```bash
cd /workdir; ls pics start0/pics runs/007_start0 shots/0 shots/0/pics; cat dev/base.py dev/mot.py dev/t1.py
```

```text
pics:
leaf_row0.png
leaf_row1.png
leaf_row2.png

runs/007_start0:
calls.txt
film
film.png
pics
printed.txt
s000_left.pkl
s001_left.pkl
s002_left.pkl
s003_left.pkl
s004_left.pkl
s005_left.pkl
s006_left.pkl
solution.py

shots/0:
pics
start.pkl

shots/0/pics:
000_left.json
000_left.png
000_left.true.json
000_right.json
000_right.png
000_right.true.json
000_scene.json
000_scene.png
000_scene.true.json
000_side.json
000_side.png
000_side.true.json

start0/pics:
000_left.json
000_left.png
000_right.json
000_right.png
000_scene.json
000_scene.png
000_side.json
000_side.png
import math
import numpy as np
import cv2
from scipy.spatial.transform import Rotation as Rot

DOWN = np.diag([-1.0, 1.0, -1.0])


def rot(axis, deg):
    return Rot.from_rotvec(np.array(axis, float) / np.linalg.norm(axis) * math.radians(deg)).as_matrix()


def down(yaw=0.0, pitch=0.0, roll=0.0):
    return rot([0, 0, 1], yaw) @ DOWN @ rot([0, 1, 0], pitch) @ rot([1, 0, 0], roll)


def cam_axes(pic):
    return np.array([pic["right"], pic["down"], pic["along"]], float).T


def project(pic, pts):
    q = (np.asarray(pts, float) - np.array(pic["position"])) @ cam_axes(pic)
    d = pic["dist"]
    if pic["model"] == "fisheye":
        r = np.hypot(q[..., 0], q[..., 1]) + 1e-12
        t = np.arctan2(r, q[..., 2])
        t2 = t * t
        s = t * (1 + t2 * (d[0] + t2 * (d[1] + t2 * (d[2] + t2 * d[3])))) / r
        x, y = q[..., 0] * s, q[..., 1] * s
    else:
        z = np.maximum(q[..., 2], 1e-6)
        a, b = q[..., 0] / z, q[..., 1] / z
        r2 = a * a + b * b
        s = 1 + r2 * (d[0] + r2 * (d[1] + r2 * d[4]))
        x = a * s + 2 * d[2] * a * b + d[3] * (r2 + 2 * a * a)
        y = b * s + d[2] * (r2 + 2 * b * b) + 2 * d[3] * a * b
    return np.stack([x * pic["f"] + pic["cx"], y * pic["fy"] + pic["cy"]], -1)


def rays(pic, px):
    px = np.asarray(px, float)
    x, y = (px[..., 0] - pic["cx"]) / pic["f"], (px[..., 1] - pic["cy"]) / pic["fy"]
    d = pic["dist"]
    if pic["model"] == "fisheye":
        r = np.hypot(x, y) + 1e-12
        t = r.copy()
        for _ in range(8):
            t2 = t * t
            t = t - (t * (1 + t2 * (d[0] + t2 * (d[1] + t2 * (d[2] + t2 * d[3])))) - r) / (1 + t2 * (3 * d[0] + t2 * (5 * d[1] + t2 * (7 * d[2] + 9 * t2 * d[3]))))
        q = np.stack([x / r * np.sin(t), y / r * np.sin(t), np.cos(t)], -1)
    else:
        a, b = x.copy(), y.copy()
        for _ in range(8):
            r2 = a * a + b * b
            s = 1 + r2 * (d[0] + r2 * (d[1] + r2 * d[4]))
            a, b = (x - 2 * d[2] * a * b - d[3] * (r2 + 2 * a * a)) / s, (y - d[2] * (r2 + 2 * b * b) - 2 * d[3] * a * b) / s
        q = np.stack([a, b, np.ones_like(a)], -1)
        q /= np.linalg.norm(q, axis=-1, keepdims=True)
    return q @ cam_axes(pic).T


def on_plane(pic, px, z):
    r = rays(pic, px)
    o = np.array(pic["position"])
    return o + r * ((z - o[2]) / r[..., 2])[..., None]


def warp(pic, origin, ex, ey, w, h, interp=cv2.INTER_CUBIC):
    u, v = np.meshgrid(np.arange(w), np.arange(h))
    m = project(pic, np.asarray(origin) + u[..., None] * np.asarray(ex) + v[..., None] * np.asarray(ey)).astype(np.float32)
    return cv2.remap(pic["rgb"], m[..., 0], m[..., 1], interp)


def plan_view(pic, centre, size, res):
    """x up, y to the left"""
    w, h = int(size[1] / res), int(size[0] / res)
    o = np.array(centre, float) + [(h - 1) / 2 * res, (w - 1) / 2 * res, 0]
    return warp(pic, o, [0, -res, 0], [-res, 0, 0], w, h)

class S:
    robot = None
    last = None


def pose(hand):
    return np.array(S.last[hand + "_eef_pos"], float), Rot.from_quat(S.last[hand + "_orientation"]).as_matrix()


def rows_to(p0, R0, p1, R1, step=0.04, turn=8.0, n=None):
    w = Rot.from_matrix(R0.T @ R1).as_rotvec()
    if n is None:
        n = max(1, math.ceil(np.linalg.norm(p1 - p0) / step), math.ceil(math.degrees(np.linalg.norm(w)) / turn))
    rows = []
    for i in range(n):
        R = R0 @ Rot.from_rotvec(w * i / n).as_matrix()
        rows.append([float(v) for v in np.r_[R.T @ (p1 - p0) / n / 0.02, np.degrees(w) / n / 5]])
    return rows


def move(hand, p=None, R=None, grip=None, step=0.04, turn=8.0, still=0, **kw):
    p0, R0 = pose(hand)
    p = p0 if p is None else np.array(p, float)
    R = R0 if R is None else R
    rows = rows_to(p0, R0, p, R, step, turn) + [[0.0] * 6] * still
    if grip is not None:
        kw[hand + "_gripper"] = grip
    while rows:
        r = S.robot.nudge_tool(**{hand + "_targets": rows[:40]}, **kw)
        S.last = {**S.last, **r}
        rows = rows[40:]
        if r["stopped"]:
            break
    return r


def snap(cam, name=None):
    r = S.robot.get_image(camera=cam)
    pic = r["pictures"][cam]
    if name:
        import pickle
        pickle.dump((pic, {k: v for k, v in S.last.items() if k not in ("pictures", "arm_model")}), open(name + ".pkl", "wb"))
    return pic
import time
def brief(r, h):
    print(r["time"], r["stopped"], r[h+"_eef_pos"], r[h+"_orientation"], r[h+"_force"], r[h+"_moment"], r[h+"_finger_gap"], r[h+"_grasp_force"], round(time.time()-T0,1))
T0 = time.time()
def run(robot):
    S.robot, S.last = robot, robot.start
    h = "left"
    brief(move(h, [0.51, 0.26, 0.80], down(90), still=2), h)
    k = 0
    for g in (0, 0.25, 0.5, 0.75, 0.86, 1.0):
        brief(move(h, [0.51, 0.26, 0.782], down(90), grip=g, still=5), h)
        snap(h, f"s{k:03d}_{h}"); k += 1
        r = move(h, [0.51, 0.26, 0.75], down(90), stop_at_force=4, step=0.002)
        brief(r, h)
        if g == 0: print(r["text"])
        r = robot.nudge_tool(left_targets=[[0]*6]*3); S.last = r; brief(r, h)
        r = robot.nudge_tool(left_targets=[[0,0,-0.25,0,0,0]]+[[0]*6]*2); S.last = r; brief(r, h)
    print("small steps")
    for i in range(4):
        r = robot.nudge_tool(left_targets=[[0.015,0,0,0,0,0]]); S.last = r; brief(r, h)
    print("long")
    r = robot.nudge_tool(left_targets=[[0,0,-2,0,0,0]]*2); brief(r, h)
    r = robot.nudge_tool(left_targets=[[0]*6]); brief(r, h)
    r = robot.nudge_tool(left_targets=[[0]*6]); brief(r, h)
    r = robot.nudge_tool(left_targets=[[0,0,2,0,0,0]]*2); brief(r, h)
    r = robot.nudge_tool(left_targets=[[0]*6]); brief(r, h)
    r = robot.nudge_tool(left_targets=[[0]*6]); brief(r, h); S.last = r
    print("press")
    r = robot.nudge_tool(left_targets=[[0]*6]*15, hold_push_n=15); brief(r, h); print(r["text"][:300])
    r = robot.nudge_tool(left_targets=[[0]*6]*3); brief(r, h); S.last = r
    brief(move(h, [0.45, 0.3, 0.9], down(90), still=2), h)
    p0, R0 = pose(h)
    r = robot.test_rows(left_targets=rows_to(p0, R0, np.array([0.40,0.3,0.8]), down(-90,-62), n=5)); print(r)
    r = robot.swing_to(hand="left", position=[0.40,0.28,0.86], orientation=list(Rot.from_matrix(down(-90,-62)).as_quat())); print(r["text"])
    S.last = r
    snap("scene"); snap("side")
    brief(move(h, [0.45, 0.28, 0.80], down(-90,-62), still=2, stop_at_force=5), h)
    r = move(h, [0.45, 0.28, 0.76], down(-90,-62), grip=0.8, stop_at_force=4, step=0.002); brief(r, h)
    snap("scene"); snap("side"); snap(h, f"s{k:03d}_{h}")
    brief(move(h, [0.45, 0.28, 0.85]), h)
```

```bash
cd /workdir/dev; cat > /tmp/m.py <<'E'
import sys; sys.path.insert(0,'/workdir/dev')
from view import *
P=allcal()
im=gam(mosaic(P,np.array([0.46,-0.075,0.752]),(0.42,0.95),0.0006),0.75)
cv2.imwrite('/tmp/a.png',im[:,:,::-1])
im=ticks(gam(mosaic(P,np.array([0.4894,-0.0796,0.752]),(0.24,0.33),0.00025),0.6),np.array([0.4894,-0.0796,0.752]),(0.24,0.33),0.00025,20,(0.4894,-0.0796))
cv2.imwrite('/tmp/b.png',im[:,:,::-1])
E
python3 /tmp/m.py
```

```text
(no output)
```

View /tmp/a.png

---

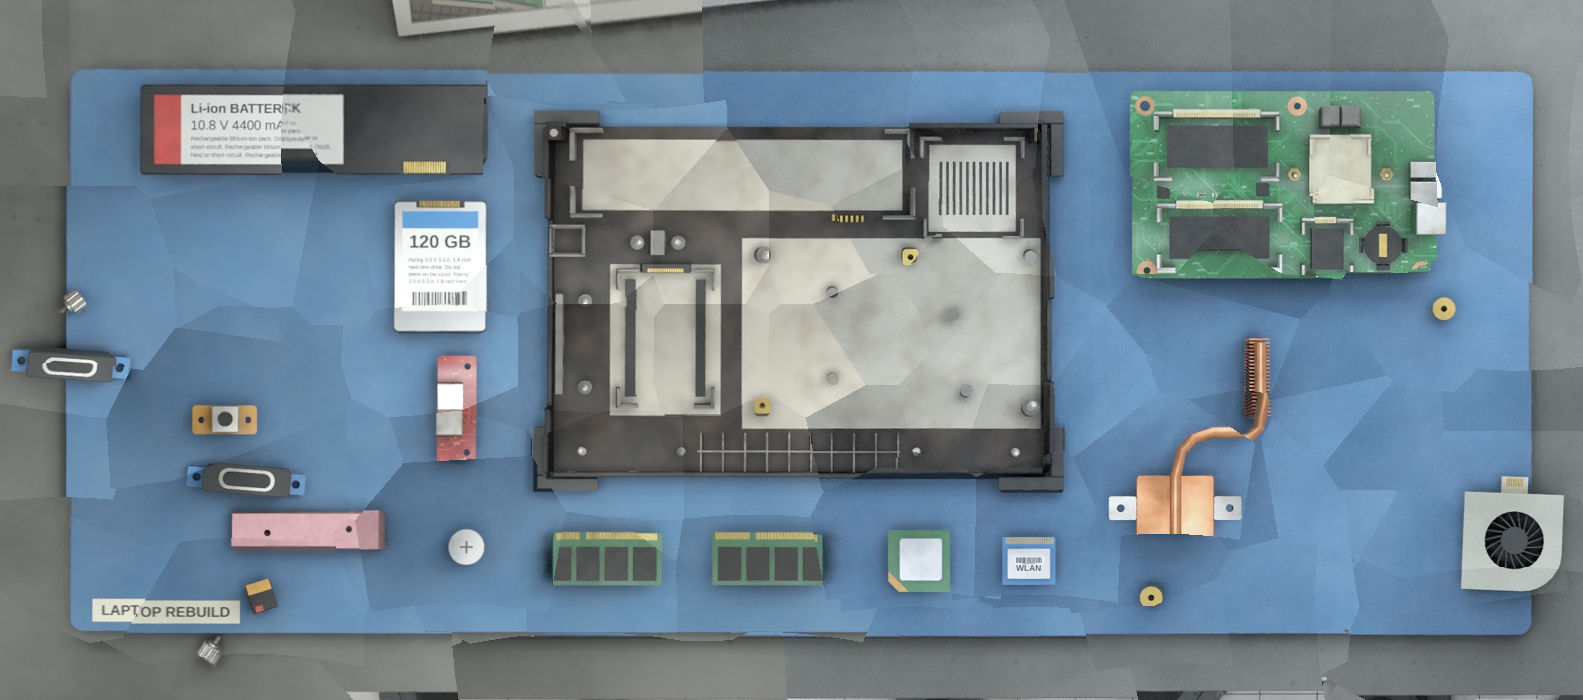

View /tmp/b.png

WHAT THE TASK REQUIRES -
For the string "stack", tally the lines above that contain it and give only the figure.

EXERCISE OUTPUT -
3